Even most useful physical equations have no analytic form. But I think I see what you mean.


tkorrovi
posted 5/14/2010  09:27Send e-mail to userReply with quote
OK. There is one more thing about it. If we model such mechanism with Gödel's system or whatever, in essence we model a computer in a way or another, at least the computer's memory. But not the system directly, we have to provide the system separately in the memory. So, mathematics cannot describe the system directly, the only thing which can describe the system, is still the system itself. The mere fact that computer can run programs, doesn't give us much, and cannot anyway help us to analyze the things.


tkorrovi
posted 9/1/2010  00:23Send e-mail to userReply with quote
Well, and now i finally say this. ADS is some kind of model of the Universe, but i don't know how good model it is. I say it is some kind of model because it should be pretty obvious that Universe at its basic level must be very dynamic. I say it just to make clear what my point of view is, and this is pretty much all what i can say.
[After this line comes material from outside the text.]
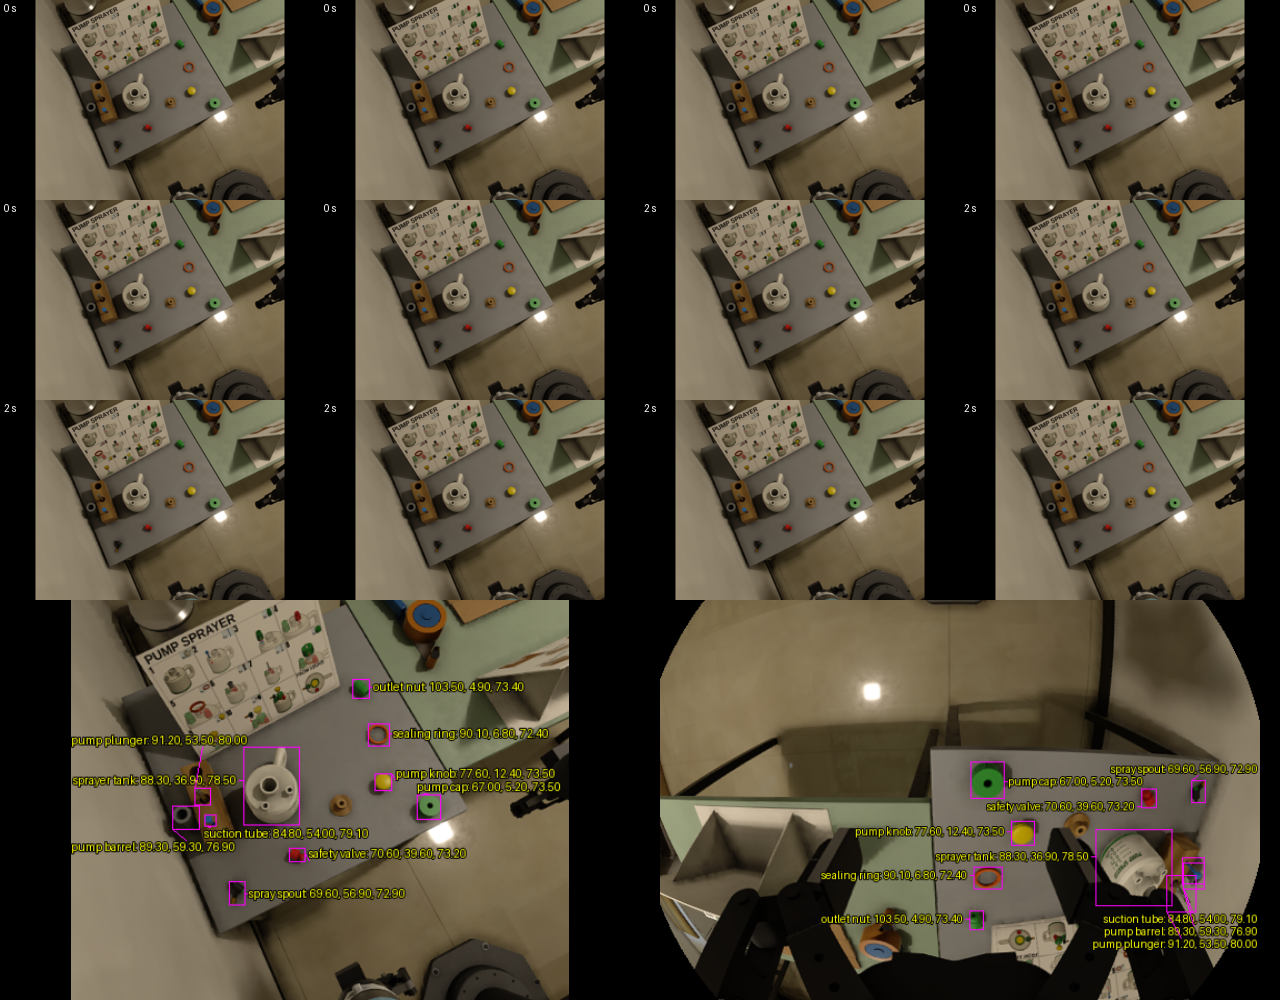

Last edited by tkorrovi @ 9/1/2010 12:25:00 AM

Devender Singh Rana
posted 3/18/2015  11:15Send e-mail to userReply with quote
 
tkorrovi wrote @ 5/6/2010 10:07:00 AM:

http://tkorrovi.proboards.com .



 
Hey trav can you register me at your forum with these credentials.

email: NickyBlue999@gmail.com

password Neo1596:

forum name: NickyBlue


I tried few times but I dunno why my browser crashing at last form, and I don't wanna deal with that "Prove that you are human" crap everytime I feel like posting something there, right?

So wud you pls do it on my behalf?
thanx


tkorrovi
posted 3/18/2015  16:19Send e-mail to userReply with quote
 
Devender Singh Rana wrote @ 3/18/2015 11:15:00 AM:
Hey trav can you register me at your forum with these credentials.

 
Better don't write your passwords here, this is very unsafe, better edit your post now and delete it.

But this forum, it still has anonymous posting. I know no other forum today which allows anonymous posting. I think anonymous posting is important, for freedom, and one doesn't have to reveal ones identity anyhow in the Internet. But not many people think so any more, which is very sad. Captcha is a nuisance i know, but it enables anonymous posting, which is great. Without captcha, the forum were quickly flooded by bots, so there has to be captcha for anonymous posting.

 Artificial Consciousness Forum
Last edited by tkorrovi @ 3/18/2015 4:36:00 PM

tkorrovi
posted 3/18/2015  16:43Send e-mail to userReply with quote
 
Devender Singh Rana wrote @ 3/18/2015 11:15:00 AM:
Hey trav can you register me at your forum with these credentials.

 
Ok, i registered you with that identity, using the password above *without* the colon in the end. An email was sent to you, you should activate your account with the code there.

Thank you for joining the Artificial Consciousness Forum!

But *please* edit your post above now, and remove your password from there.